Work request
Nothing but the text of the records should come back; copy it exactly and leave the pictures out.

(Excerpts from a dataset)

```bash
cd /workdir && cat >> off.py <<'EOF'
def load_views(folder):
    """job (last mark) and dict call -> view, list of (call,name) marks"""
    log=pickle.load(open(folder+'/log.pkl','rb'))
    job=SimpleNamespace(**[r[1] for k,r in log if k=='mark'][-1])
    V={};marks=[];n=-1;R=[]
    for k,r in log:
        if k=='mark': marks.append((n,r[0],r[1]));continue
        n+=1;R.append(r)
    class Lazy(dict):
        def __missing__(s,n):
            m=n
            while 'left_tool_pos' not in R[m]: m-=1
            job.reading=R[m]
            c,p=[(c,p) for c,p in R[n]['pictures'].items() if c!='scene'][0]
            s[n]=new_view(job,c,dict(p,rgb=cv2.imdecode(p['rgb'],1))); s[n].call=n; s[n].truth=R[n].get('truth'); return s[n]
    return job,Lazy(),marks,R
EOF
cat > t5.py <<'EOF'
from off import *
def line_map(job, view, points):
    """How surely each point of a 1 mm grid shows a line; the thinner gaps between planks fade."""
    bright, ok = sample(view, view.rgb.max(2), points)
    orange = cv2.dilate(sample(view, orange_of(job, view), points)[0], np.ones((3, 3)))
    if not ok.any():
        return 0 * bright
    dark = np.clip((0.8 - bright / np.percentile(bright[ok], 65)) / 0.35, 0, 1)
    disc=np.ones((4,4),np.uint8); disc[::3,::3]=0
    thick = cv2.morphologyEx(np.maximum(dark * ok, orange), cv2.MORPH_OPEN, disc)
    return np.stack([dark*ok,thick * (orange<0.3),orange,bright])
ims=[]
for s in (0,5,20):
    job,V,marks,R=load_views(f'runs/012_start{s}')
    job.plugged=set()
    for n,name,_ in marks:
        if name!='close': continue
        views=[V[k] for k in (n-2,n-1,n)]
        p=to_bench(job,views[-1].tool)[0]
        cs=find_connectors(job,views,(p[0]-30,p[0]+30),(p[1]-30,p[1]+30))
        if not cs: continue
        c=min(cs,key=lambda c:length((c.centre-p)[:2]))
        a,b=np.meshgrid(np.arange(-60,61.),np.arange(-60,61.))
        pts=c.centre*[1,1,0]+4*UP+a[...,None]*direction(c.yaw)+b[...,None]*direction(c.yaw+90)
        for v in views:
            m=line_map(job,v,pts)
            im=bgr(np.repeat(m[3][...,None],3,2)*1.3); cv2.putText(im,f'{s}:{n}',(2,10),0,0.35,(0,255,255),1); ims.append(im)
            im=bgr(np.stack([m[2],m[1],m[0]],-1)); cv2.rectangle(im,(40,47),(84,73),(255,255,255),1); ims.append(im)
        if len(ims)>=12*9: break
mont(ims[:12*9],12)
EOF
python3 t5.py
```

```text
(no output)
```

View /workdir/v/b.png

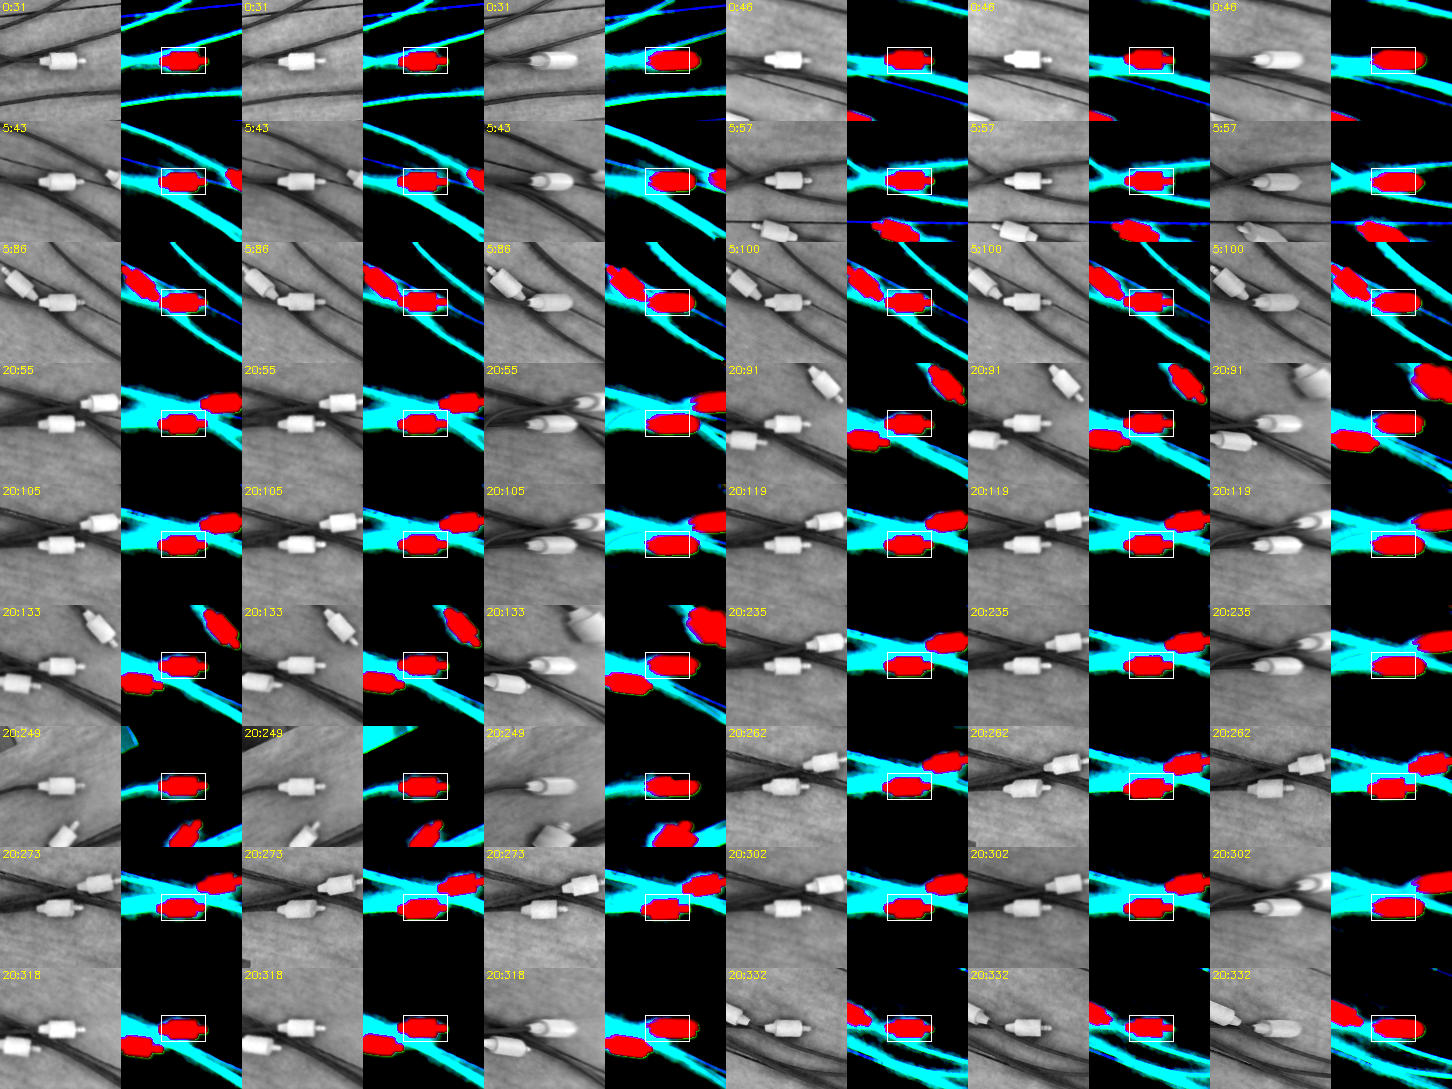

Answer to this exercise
```bash
cd /workdir && cat >> off.py <<'EOF'
def load_views(folder):
    """job (last mark) and dict call -> view, list of (call,name) marks"""
    log=pickle.load(open(folder+'/log.pkl','rb'))
    job=SimpleNamespace(**[r[1] for k,r in log if k=='mark'][-1])
    V={};marks=[];n=-1;R=[]
    for k,r in log:
        if k=='mark': marks.append((n,r[0],r[1]));continue
        n+=1;R.append(r)
    class Lazy(dict):
        def __missing__(s,n):
            m=n
            while 'left_tool_pos' not in R[m]: m-=1
            job.reading=R[m]
            c,p=[(c,p) for c,p in R[n]['pictures'].items() if c!='scene'][0]
            s[n]=new_view(job,c,dict(p,rgb=cv2.imdecode(p['rgb'],1))); s[n].call=n; s[n].truth=R[n].get('truth'); return s[n]
    return job,Lazy(),marks,R
EOF
cat > t5.py <<'EOF'
from off import *
def line_map(job, view, points):
    """How surely each point of a 1 mm grid shows a line; the thinner gaps between planks fade."""
    bright, ok = sample(view, view.rgb.max(2), points)
    orange = cv2.dilate(sample(view, orange_of(job, view), points)[0], np.ones((3, 3)))
    if not ok.any():
        return 0 * bright
    dark = np.clip((0.8 - bright / np.percentile(bright[ok], 65)) / 0.35, 0, 1)
    disc=np.ones((4,4),np.uint8); disc[::3,::3]=0
    thick = cv2.morphologyEx(np.maximum(dark * ok, orange), cv2.MORPH_OPEN, disc)
    return np.stack([dark*ok,thick * (orange<0.3),orange,bright])
ims=[]
for s in (0,5,20):
    job,V,marks,R=load_views(f'runs/012_start{s}')
    job.plugged=set()
    for n,name,_ in marks:
        if name!='close': continue
        views=[V[k] for k in (n-2,n-1,n)]
        p=to_bench(job,views[-1].tool)[0]
        cs=find_connectors(job,views,(p[0]-30,p[0]+30),(p[1]-30,p[1]+30))
        if not cs: continue
        c=min(cs,key=lambda c:length((c.centre-p)[:2]))
        a,b=np.meshgrid(np.arange(-60,61.),np.arange(-60,61.))
        pts=c.centre*[1,1,0]+4*UP+a[...,None]*direction(c.yaw)+b[...,None]*direction(c.yaw+90)
        for v in views:
            m=line_map(job,v,pts)
            im=bgr(np.repeat(m[3][...,None],3,2)*1.3); cv2.putText(im,f'{s}:{n}',(2,10),0,0.35,(0,255,255),1); ims.append(im)
            im=bgr(np.stack([m[2],m[1],m[0]],-1)); cv2.rectangle(im,(40,47),(84,73),(255,255,255),1); ims.append(im)
        if len(ims)>=12*9: break
mont(ims[:12*9],12)
EOF
python3 t5.py
```

```text
(no output)
```

View /workdir/v/b.png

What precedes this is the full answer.